NOW are you smelling a rat? I am and his name is still Don Mencarini.
Oh, and a separate form exists for siblings under 18, so they can’t claim that’s the whole reason for the threatening language in the sibling waiver.
Kevan
Part of their whole deal must be keeping this CI system about as well-known as the putative father registries. I live in California, am active in the adoption reform community, get lots of adoption emails daily – and I have heard zilch about any CI system here!
However, the California Birth Index does make searching much easier that it is in many states.
From Kevan:
Well, I just got off the phone with Don Mencarini at CDSS today, 01NOV07 1520HRS MST.
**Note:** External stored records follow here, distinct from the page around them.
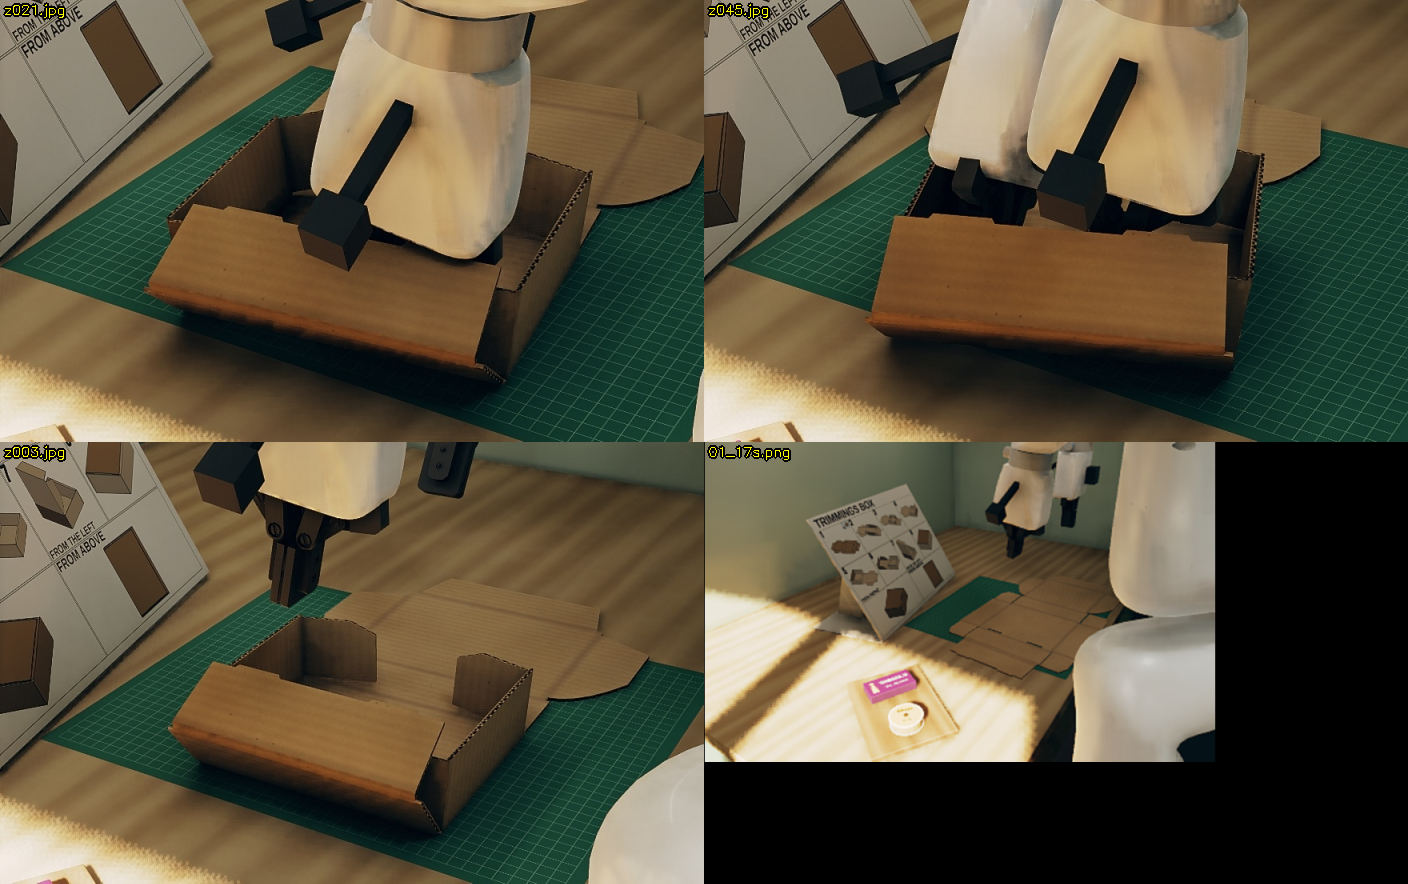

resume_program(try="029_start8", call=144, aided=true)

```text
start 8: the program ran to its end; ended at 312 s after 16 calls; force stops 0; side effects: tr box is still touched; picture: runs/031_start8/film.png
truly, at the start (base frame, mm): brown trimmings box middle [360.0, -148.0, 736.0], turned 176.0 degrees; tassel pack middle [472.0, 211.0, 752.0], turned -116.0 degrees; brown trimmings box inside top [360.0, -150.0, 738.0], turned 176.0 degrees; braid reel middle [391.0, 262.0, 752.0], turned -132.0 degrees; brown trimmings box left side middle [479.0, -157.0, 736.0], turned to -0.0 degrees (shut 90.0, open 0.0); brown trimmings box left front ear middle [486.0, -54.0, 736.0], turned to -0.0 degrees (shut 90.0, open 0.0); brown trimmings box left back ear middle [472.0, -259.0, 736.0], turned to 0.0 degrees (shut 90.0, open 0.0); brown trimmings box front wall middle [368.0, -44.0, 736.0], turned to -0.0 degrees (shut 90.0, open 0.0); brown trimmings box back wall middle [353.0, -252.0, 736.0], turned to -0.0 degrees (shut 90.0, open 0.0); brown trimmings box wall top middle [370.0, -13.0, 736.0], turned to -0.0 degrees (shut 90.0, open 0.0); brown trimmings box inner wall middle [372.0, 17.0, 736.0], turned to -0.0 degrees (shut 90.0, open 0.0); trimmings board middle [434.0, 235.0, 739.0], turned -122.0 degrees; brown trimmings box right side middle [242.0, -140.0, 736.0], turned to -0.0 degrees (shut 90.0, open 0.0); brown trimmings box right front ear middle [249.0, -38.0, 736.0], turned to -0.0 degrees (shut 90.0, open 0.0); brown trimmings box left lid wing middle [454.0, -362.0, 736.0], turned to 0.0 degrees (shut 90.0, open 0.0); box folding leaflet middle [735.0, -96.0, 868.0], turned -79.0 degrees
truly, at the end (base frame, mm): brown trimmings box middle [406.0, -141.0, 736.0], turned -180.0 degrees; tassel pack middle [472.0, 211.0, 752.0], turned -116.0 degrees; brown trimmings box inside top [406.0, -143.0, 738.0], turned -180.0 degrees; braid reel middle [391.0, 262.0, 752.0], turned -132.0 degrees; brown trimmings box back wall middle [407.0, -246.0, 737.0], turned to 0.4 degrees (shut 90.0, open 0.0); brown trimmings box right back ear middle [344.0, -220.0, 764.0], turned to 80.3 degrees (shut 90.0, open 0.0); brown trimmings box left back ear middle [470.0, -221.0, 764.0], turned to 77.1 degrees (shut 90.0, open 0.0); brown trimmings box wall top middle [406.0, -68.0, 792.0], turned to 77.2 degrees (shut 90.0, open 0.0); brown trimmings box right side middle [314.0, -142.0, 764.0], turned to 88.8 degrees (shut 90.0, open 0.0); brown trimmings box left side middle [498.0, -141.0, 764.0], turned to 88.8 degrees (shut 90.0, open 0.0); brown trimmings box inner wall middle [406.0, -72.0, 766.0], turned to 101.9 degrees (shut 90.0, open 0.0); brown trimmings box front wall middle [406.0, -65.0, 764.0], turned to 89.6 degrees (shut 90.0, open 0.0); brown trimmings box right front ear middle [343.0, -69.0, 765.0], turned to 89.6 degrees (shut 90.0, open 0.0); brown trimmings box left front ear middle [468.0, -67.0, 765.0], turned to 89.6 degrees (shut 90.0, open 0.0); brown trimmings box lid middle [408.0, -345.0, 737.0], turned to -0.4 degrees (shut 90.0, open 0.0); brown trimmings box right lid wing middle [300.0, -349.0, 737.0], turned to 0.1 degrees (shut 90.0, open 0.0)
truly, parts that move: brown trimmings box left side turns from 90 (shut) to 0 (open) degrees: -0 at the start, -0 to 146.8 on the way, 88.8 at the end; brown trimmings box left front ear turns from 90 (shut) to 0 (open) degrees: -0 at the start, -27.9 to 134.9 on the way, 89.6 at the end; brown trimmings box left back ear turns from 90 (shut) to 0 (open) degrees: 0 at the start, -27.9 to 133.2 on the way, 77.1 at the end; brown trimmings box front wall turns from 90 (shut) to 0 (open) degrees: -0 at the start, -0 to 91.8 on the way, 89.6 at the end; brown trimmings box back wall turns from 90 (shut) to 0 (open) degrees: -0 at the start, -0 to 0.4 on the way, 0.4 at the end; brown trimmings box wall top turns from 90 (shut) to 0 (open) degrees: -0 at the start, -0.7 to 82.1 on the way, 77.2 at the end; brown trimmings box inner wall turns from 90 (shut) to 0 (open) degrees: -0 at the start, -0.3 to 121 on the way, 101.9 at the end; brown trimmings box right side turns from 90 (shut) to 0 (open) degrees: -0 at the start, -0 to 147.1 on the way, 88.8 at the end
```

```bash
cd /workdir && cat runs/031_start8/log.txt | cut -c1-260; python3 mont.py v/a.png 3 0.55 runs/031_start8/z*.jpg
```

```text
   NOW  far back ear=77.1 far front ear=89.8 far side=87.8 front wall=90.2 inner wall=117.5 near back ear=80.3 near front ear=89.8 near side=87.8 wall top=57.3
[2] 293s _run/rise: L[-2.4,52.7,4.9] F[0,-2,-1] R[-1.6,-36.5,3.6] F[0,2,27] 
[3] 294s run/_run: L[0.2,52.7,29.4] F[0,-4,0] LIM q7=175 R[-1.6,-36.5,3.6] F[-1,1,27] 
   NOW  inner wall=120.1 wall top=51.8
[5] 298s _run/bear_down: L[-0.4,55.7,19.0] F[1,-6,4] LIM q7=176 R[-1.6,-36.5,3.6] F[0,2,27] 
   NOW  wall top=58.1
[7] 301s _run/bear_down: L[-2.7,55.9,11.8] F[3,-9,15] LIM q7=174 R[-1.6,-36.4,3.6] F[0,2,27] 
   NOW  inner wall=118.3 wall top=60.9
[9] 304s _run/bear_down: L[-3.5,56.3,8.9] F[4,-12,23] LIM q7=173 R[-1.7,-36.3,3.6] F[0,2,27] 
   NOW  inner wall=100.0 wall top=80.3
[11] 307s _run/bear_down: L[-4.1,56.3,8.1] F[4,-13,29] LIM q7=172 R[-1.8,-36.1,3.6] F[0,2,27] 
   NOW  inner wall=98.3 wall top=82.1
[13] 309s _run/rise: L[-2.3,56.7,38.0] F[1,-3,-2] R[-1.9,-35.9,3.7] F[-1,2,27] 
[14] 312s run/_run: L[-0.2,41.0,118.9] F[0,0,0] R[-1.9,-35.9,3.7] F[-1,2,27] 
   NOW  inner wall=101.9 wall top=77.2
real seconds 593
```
He told me he did mail my brother the health information I sent. At least he did that. But when asked why this law requires the negatively worded waiver as opposed to the sweetly-worded Consent for Contact form for birthparents, he dumped it Leno’s lap. LOL! He told me, “The Assemblymember who wrote the bill is responsible.” Ya don’t say! If Don is to be believed. And that Leno is the one who stipulated a waiver as opposed to just giving consent over the phone.
Well, well, well, if we are to believe Sir Don, then it appears our pal Mark Leno is just as I described. The truth is probably something more than that. It’s probably more like CDSS was TELLING Mark Leno what to write and he was happy to comply in order to look like the Shining Knight on Horseback.
Personally, I wouldn’t buy a used car from Don OR Mark Leno. I can tell you this Ford Pinto of a CI law dropped the tranny, blew a head gasket, and blew all four tires just pulling off the damned lot. I suppose now they can sell the new CI law as, “Yep, this is a great like-new CI law! It’s only been used by a little 40 year old guy in Flagstaff, Arizona! Hey, take it today and we’ll throw in some new seat covers.”
WTF, over? Roger that.
Kevan
ARGH! I feel ya, Kevan. I’m going through exactly the same thing with Holt International right now.
Third party in this case equals a CORPORATION. Like I can trust THEM to represent my interests, when they’re the people who sold me in the first place! I can hear the conversation with my possible sister now, “this crazy girl keeps insisting we contact you because she thinks you might be her sister. You can see what she wants, or maybe if you ignore it she will go away.”
Back door to finding your parents my arse…separating sibling groups is/should be a criminal offense. Nobody’s going to be hurt by allowing us to make first contact ourselves.
That waiver stinks and I hope you can find a legislator to help Californians get the language changed.